Decisive Battles of the Western World

JFC Fuller's 3 volume opus on military history.

If Oman's Art of War is one of the must have tomes in any armchair military historian's library, then the other must be JFC Fuller's exhaustive, 3 volume, history of warfare in the western world. Fuller himself was a man of great military vision, being the person who first envisaged the notion of combined arms that became known as 'Blitzkrieg', as put forward in his Plan 1919 when working for the British Chiefs of Staff. His research and knowledge of the decisive military actions that he covers is exhaustive and still, after 60 years, sets the benchmark for the genre. His style of writing is clear, incisive and is able to give a feel of what it was like to be there amongst the blood and guts.

What is interesting is the battles he chose to ignore - there is no mention of Leuctra, Bosworth Field, Gettysburg, Marengo or, surprisingly Austerlitz, most of which I would have thought could have been considered to have been of sufficient impact to be mentioned. It is interesting to note that Fuller, given his position in the British military, was extremely critical of the Western powers in both WWI and WWII. He was particularly critical of Churchill's Dardanelles campaign and Wilson's decision to bring the US into the war in 1917 when American neutrality could have dictated peace terms over a year before the final Armistice. He was also somewhat scornful of the way that the Allied strategic goal in WWII was conducted, and considered D-Day to be a huge strategic blunder, considering the positions of the Italian and Eastern fronts in 1943 which handed much of Eastern Europe to the Soviets - or Asiatic hordes as he was so keen to call them. He may be overstating the case somewhat as his obvious disdain for anything Bolshevik or Soviet clearly shows through in his writing.

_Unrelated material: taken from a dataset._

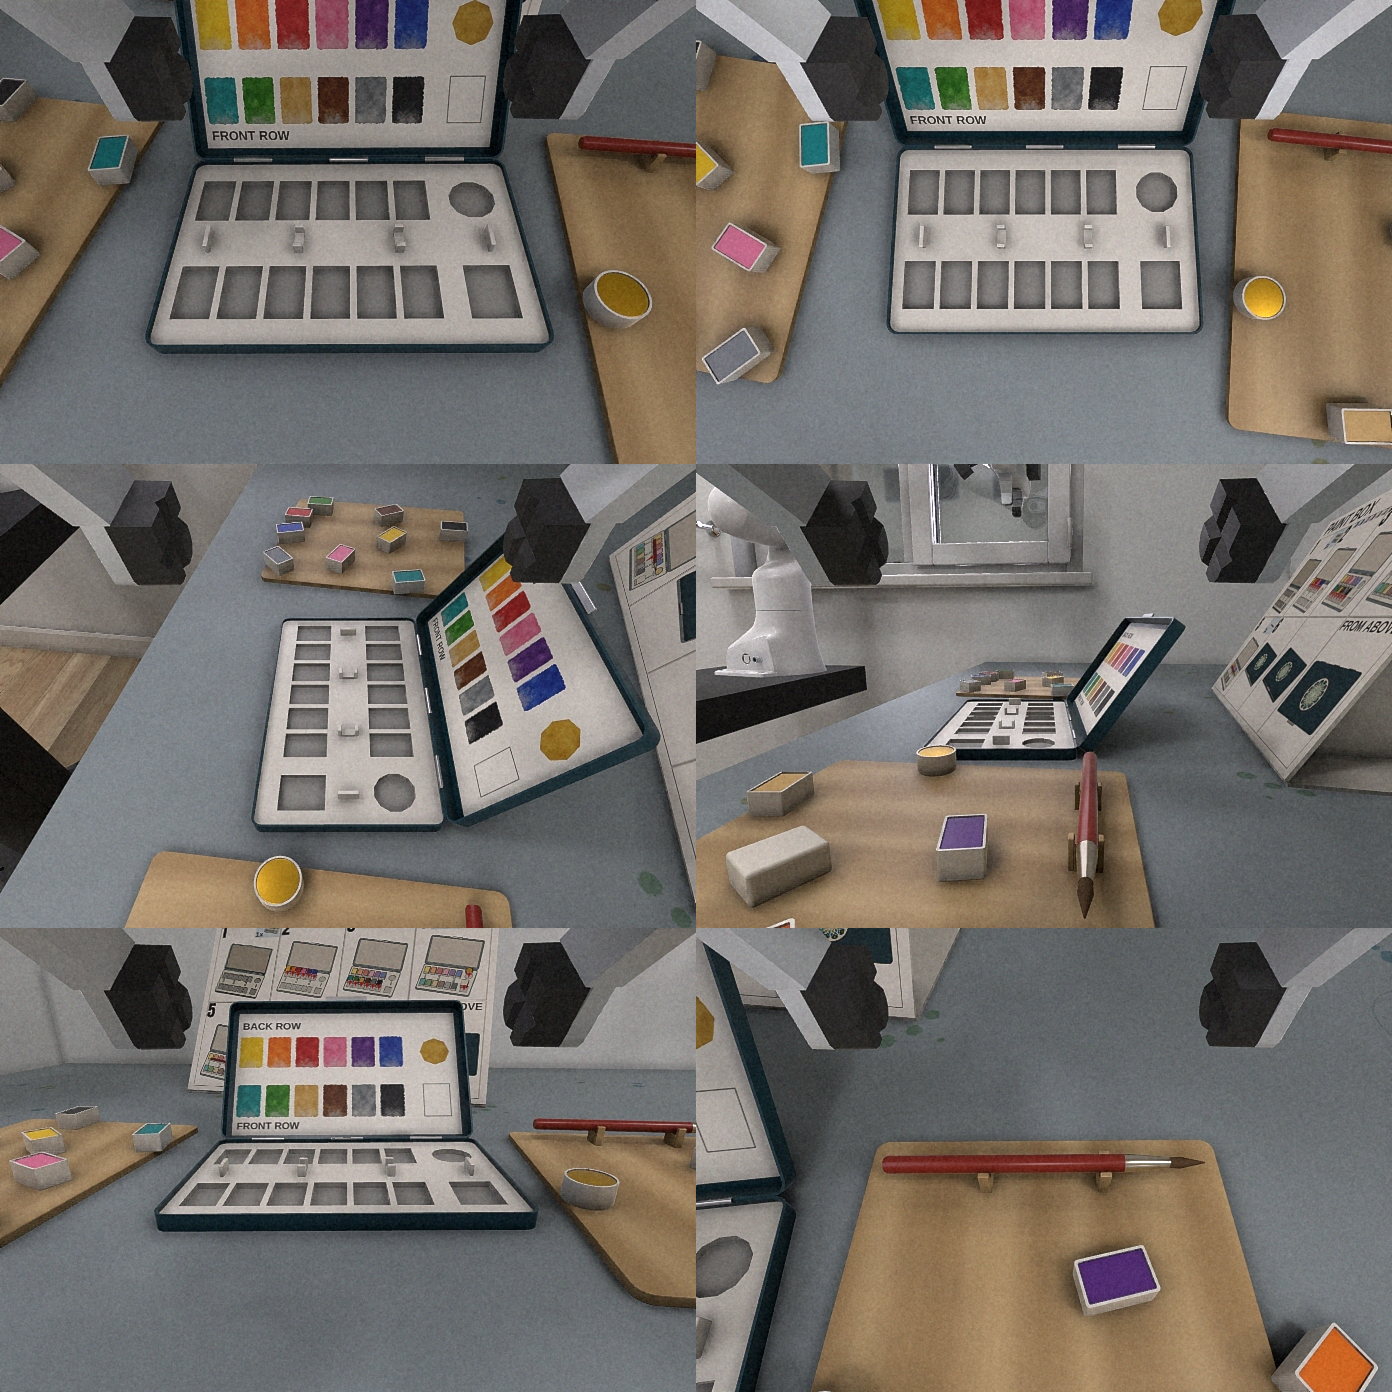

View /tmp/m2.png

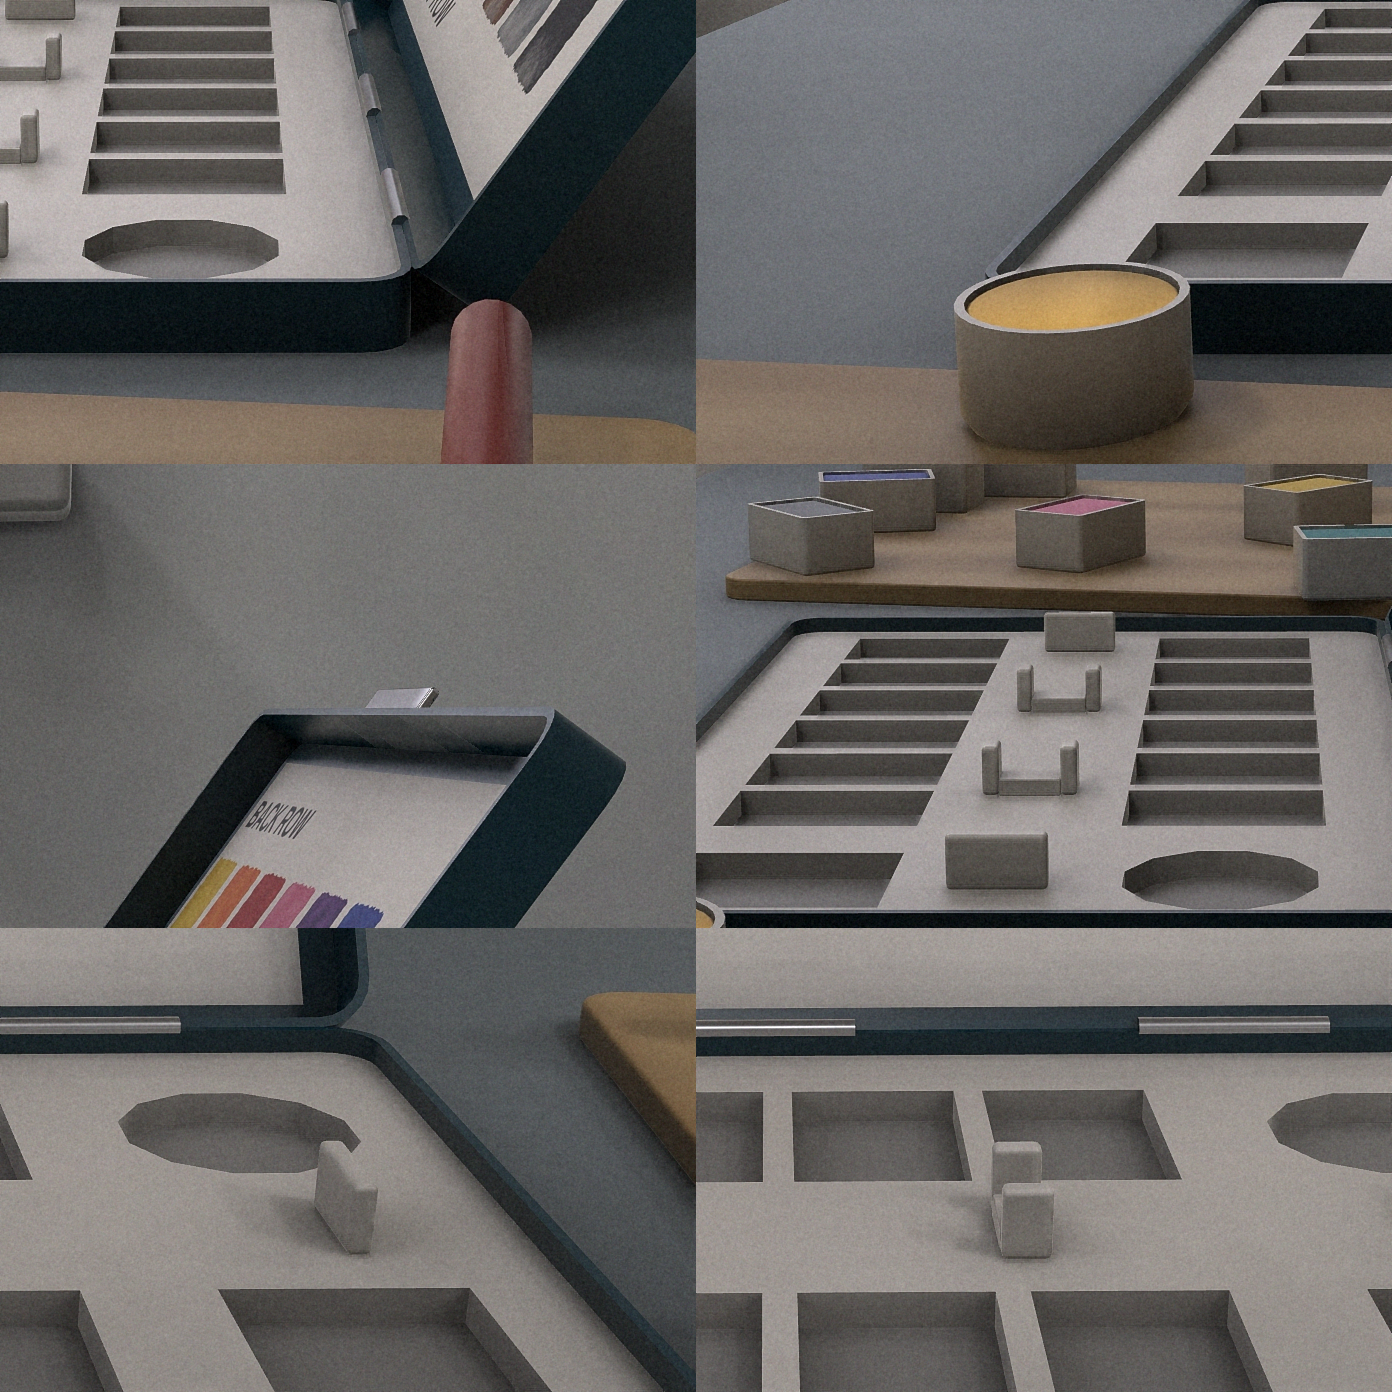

Fuller does posit one fascinating 'what if' scenario. Which is this: Assume that Wilson had kept America neutral in 1917 and the Western powers had gone to the US for a negotiated peace what would have been the consequences? The Russian Revolution may never have happened, and the Tsars remained in power and thus been no Communist state and no Stalin. The battles Caporetto and then Vittorio- Veneto would never have happened meaning that Mussolini may well have kept to his career as a journalist rather than entering politics. And, of course, there would have been no punitive peace terms on Germany which was one of the major causes of discontent and breeding grounds for Hitler's support in the inter-war years. How different a world would we live in now if Wilson had not acted the way he did.